Así, tal como venimos desarrollando a lo largo de este trabajo, los cambios en el ámbito económico-laboral, desenvuelven su correlato en otros ámbitos de la vida, por lo que esta nueva mentalidad cortoplacista y esta exacerbación del individualismo se ven reflejadas también en el ámbito de lo afectivo; así, en nuestros días, cada vez resulta más difícil procurar que las relaciones salgan adelante en las buenas y en las malasen la salud y en la enfermedad; tal como dice Bauman, “los matrimonios del tipo ‘hasta que la muerte nos separe’ están absolutamente fuera de moda y son una rareza” (Bauman, 2005c: 157). Así las cosas, la fragilidad del ámbito laboral encuentra entonces su correlato en el campo de los vínculos interpersonales; en tanto que “mientras ‘la gente de generaciones anteriores se situaba tanto en el pasado como en el futuro’ para los nuevos jóvenes contemporáneos, sólo existe el presente” (Bauman, 2009: 67). Así, ahora las relaciones amorosas, esas mismas que durante la Modernidad llegaron a ser pensadas y anheladas como pasadizo a la eternidad de los seres humanos, se han vuelto mortales, incluso los individuos las forman temporariamente, sólo para volverlas a romper.

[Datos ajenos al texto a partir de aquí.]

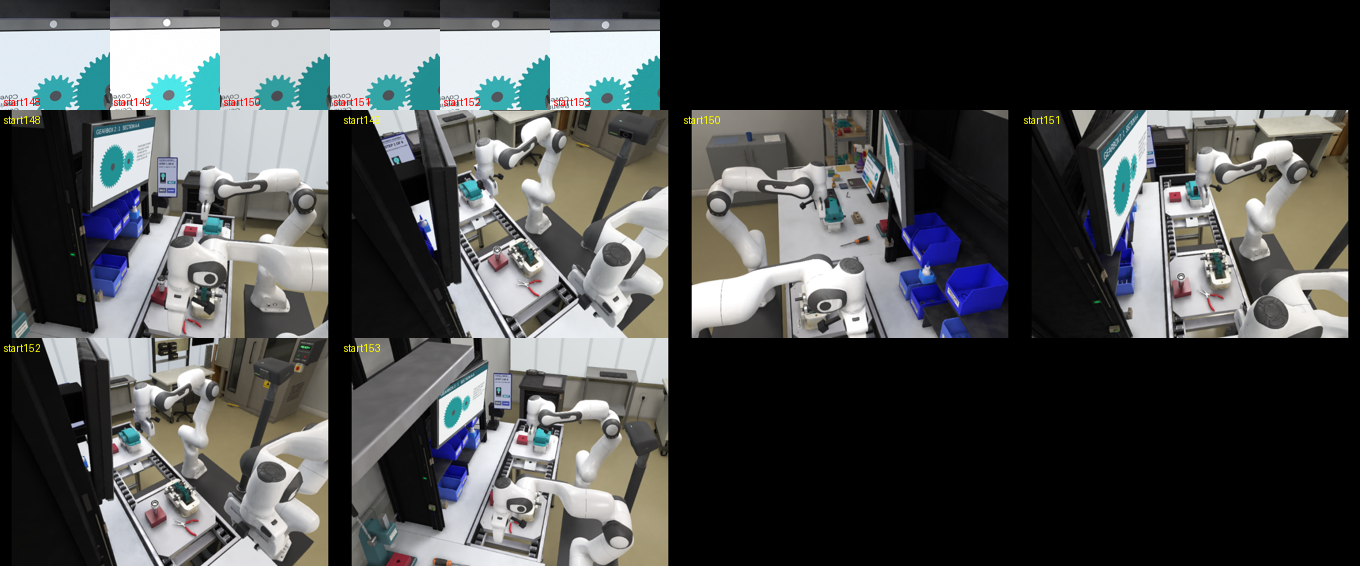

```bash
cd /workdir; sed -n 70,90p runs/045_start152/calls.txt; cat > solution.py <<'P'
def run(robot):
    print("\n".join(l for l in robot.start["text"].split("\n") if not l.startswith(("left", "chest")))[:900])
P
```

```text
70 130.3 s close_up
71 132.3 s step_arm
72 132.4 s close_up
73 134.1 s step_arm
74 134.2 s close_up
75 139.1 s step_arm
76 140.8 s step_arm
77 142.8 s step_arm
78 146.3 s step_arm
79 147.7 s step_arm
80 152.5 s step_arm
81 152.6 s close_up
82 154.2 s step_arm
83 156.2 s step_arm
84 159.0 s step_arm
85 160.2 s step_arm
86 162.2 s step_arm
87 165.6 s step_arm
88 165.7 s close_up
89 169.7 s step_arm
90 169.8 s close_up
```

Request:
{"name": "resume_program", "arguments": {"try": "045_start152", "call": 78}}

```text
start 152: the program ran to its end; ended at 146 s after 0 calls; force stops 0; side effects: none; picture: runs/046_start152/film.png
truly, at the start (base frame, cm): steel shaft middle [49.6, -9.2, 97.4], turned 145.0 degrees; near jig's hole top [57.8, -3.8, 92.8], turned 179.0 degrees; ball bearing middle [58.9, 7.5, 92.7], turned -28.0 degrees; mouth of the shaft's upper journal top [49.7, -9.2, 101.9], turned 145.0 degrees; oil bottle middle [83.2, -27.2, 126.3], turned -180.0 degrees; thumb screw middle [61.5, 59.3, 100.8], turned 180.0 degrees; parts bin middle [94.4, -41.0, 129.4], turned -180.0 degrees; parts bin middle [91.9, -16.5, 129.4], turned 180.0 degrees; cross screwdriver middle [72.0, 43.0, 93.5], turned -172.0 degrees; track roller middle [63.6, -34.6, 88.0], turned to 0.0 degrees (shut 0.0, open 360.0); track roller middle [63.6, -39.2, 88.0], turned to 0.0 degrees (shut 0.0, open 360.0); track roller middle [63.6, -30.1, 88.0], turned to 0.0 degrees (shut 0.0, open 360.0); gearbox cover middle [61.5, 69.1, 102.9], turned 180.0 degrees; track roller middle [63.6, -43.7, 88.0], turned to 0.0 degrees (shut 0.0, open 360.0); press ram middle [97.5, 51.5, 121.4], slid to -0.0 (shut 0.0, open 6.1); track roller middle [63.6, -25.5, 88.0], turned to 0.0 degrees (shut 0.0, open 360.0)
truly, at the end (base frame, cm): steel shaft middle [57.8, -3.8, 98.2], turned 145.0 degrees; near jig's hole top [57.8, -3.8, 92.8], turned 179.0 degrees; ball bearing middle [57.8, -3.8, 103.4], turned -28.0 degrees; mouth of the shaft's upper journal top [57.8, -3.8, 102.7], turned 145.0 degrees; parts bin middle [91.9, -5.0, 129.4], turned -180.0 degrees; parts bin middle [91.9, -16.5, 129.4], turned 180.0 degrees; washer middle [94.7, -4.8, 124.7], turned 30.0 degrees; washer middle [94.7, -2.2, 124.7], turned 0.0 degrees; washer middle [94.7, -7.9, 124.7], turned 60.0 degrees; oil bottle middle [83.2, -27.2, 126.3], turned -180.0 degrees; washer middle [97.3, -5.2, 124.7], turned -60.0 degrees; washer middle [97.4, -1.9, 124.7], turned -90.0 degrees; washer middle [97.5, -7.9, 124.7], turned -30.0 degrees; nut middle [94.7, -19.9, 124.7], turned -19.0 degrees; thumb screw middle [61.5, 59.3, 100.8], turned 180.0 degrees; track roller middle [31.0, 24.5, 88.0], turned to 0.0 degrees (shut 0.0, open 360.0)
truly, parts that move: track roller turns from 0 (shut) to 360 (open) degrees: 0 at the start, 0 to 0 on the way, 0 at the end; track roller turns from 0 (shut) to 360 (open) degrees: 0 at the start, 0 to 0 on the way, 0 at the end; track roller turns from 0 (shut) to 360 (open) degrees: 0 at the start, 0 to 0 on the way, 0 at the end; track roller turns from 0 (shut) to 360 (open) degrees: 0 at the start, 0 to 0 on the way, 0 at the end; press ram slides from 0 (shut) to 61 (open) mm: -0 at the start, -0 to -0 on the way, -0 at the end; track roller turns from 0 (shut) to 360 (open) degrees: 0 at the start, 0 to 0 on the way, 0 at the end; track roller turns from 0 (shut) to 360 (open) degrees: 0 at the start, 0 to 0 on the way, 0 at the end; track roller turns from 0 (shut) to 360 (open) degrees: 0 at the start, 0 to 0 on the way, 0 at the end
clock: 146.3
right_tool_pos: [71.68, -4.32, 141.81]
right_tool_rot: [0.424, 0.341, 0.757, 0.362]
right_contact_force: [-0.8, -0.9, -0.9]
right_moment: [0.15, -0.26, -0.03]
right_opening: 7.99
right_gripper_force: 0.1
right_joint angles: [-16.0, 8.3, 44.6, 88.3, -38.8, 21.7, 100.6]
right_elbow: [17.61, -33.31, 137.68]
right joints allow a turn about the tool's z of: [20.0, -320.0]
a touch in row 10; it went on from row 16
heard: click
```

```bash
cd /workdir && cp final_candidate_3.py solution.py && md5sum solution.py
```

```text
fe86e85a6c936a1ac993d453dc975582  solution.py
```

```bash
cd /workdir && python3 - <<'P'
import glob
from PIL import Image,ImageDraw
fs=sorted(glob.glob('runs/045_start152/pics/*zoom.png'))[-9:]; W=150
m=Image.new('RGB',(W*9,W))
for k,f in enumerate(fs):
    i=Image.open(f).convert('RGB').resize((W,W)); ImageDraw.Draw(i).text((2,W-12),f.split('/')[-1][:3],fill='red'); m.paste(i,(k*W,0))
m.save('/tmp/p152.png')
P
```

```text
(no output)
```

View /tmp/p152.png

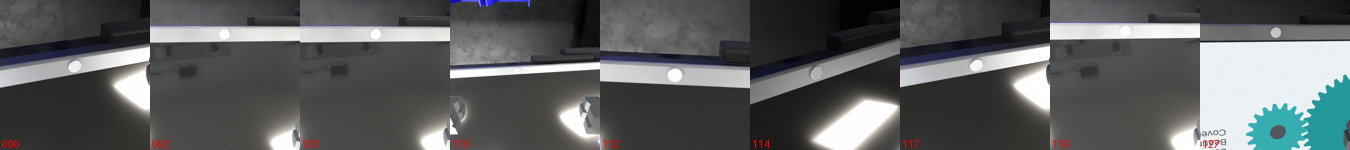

El amor posmoderno es el amor confluente del que nos habla Giddens; en el que “cuanto más retrocede el valor del hallazgo de una ‘persona especial’, más cuenta la ‘relación especial’” (Giddens, 1995: 63). Justamente porque las personas ya no se atestiguan ni a sí mismas ni a los otros como sujetos acabados, terminados, sino que siempre en tanto proyectos en curso, por lo que la relación comienza a tomar preponderancia frente a la persona.